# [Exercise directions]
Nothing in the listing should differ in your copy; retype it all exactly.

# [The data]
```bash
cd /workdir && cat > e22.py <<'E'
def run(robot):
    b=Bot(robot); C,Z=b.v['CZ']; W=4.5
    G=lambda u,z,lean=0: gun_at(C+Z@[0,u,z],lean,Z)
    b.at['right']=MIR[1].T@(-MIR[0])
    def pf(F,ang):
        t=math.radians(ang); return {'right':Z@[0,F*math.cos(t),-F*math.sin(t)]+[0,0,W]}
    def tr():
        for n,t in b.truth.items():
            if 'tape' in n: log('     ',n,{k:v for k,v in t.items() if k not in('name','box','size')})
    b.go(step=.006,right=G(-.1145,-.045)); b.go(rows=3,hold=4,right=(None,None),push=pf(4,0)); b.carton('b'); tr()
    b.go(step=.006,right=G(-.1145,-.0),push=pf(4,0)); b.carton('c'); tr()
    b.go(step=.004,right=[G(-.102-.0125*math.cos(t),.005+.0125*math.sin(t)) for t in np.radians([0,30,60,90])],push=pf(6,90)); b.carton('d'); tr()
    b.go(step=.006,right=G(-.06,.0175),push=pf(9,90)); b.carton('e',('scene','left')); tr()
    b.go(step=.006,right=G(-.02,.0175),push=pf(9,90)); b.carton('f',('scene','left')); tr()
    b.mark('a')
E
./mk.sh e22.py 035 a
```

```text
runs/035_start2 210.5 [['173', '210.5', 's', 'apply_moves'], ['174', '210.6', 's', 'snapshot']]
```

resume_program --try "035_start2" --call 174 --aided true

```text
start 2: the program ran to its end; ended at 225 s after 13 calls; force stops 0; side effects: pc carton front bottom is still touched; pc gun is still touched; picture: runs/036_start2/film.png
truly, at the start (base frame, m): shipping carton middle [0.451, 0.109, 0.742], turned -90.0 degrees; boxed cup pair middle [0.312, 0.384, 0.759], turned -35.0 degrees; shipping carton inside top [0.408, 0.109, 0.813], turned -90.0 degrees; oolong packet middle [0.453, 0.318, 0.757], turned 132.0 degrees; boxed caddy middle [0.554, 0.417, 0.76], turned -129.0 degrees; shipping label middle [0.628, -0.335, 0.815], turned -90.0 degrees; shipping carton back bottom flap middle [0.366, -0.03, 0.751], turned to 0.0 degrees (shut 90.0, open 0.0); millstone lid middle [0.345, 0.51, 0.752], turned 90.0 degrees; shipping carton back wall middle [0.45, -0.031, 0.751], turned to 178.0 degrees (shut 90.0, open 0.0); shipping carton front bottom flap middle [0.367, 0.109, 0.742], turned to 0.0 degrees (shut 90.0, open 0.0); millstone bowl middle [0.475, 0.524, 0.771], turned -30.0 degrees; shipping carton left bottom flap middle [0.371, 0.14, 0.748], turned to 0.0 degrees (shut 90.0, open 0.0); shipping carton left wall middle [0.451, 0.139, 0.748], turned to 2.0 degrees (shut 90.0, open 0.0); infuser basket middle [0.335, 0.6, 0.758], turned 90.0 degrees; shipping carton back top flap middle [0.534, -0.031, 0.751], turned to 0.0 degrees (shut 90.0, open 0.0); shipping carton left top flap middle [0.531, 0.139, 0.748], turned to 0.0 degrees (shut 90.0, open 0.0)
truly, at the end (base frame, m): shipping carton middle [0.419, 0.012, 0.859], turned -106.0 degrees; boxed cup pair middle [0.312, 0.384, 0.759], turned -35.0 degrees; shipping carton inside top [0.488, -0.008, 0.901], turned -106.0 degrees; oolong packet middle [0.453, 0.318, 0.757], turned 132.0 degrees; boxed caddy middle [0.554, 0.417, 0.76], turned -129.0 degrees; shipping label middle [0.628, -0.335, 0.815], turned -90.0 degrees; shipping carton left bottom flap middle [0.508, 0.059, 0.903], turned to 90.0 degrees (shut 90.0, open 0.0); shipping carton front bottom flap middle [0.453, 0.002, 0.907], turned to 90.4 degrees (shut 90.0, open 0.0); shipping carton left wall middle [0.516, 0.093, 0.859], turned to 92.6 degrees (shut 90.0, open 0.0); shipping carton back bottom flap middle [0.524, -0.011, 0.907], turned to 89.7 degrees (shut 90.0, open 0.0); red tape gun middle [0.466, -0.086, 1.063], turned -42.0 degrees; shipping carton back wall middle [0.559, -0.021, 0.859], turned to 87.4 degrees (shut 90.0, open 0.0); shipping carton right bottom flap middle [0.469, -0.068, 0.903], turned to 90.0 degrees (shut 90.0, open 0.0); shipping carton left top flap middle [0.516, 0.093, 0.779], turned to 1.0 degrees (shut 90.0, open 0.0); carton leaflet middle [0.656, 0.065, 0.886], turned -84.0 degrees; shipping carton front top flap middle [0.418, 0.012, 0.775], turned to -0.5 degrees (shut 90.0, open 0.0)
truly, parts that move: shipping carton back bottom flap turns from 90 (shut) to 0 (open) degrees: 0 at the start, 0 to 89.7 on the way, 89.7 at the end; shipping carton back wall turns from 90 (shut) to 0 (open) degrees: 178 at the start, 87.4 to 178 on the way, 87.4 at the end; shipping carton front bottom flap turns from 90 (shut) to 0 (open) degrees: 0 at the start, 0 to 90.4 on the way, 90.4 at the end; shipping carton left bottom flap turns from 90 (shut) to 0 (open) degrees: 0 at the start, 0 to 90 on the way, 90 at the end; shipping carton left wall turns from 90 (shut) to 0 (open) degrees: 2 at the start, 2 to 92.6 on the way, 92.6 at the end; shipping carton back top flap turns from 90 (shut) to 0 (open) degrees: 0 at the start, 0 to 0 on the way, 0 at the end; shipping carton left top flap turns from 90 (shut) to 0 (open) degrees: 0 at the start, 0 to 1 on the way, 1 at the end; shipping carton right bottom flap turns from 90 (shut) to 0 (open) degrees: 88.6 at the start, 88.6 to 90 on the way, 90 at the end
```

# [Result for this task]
```bash
cd /workdir && cat > e22.py <<'E'
def run(robot):
    b=Bot(robot); C,Z=b.v['CZ']; W=4.5
    G=lambda u,z,lean=0: gun_at(C+Z@[0,u,z],lean,Z)
    b.at['right']=MIR[1].T@(-MIR[0])
    def pf(F,ang):
        t=math.radians(ang); return {'right':Z@[0,F*math.cos(t),-F*math.sin(t)]+[0,0,W]}
    def tr():
        for n,t in b.truth.items():
            if 'tape' in n: log('     ',n,{k:v for k,v in t.items() if k not in('name','box','size')})
    b.go(step=.006,right=G(-.1145,-.045)); b.go(rows=3,hold=4,right=(None,None),push=pf(4,0)); b.carton('b'); tr()
    b.go(step=.006,right=G(-.1145,-.0),push=pf(4,0)); b.carton('c'); tr()
    b.go(step=.004,right=[G(-.102-.0125*math.cos(t),.005+.0125*math.sin(t)) for t in np.radians([0,30,60,90])],push=pf(6,90)); b.carton('d'); tr()
    b.go(step=.006,right=G(-.06,.0175),push=pf(9,90)); b.carton('e',('scene','left')); tr()
    b.go(step=.006,right=G(-.02,.0175),push=pf(9,90)); b.carton('f',('scene','left')); tr()
    b.mark('a')
E
./mk.sh e22.py 035 a
```

```text
runs/035_start2 210.5 [['173', '210.5', 's', 'apply_moves'], ['174', '210.6', 's', 'snapshot']]
```

resume_program --try "035_start2" --call 174 --aided true

```text
start 2: the program ran to its end; ended at 225 s after 13 calls; force stops 0; side effects: pc carton front bottom is still touched; pc gun is still touched; picture: runs/036_start2/film.png
truly, at the start (base frame, m): shipping carton middle [0.451, 0.109, 0.742], turned -90.0 degrees; boxed cup pair middle [0.312, 0.384, 0.759], turned -35.0 degrees; shipping carton inside top [0.408, 0.109, 0.813], turned -90.0 degrees; oolong packet middle [0.453, 0.318, 0.757], turned 132.0 degrees; boxed caddy middle [0.554, 0.417, 0.76], turned -129.0 degrees; shipping label middle [0.628, -0.335, 0.815], turned -90.0 degrees; shipping carton back bottom flap middle [0.366, -0.03, 0.751], turned to 0.0 degrees (shut 90.0, open 0.0); millstone lid middle [0.345, 0.51, 0.752], turned 90.0 degrees; shipping carton back wall middle [0.45, -0.031, 0.751], turned to 178.0 degrees (shut 90.0, open 0.0); shipping carton front bottom flap middle [0.367, 0.109, 0.742], turned to 0.0 degrees (shut 90.0, open 0.0); millstone bowl middle [0.475, 0.524, 0.771], turned -30.0 degrees; shipping carton left bottom flap middle [0.371, 0.14, 0.748], turned to 0.0 degrees (shut 90.0, open 0.0); shipping carton left wall middle [0.451, 0.139, 0.748], turned to 2.0 degrees (shut 90.0, open 0.0); infuser basket middle [0.335, 0.6, 0.758], turned 90.0 degrees; shipping carton back top flap middle [0.534, -0.031, 0.751], turned to 0.0 degrees (shut 90.0, open 0.0); shipping carton left top flap middle [0.531, 0.139, 0.748], turned to 0.0 degrees (shut 90.0, open 0.0)
truly, at the end (base frame, m): shipping carton middle [0.419, 0.012, 0.859], turned -106.0 degrees; boxed cup pair middle [0.312, 0.384, 0.759], turned -35.0 degrees; shipping carton inside top [0.488, -0.008, 0.901], turned -106.0 degrees; oolong packet middle [0.453, 0.318, 0.757], turned 132.0 degrees; boxed caddy middle [0.554, 0.417, 0.76], turned -129.0 degrees; shipping label middle [0.628, -0.335, 0.815], turned -90.0 degrees; shipping carton left bottom flap middle [0.508, 0.059, 0.903], turned to 90.0 degrees (shut 90.0, open 0.0); shipping carton front bottom flap middle [0.453, 0.002, 0.907], turned to 90.4 degrees (shut 90.0, open 0.0); shipping carton left wall middle [0.516, 0.093, 0.859], turned to 92.6 degrees (shut 90.0, open 0.0); shipping carton back bottom flap middle [0.524, -0.011, 0.907], turned to 89.7 degrees (shut 90.0, open 0.0); red tape gun middle [0.466, -0.086, 1.063], turned -42.0 degrees; shipping carton back wall middle [0.559, -0.021, 0.859], turned to 87.4 degrees (shut 90.0, open 0.0); shipping carton right bottom flap middle [0.469, -0.068, 0.903], turned to 90.0 degrees (shut 90.0, open 0.0); shipping carton left top flap middle [0.516, 0.093, 0.779], turned to 1.0 degrees (shut 90.0, open 0.0); carton leaflet middle [0.656, 0.065, 0.886], turned -84.0 degrees; shipping carton front top flap middle [0.418, 0.012, 0.775], turned to -0.5 degrees (shut 90.0, open 0.0)
truly, parts that move: shipping carton back bottom flap turns from 90 (shut) to 0 (open) degrees: 0 at the start, 0 to 89.7 on the way, 89.7 at the end; shipping carton back wall turns from 90 (shut) to 0 (open) degrees: 178 at the start, 87.4 to 178 on the way, 87.4 at the end; shipping carton front bottom flap turns from 90 (shut) to 0 (open) degrees: 0 at the start, 0 to 90.4 on the way, 90.4 at the end; shipping carton left bottom flap turns from 90 (shut) to 0 (open) degrees: 0 at the start, 0 to 90 on the way, 90 at the end; shipping carton left wall turns from 90 (shut) to 0 (open) degrees: 2 at the start, 2 to 92.6 on the way, 92.6 at the end; shipping carton back top flap turns from 90 (shut) to 0 (open) degrees: 0 at the start, 0 to 0 on the way, 0 at the end; shipping carton left top flap turns from 90 (shut) to 0 (open) degrees: 0 at the start, 0 to 1 on the way, 1 at the end; shipping carton right bottom flap turns from 90 (shut) to 0 (open) degrees: 88.6 at the start, 88.6 to 90 on the way, 90 at the end
```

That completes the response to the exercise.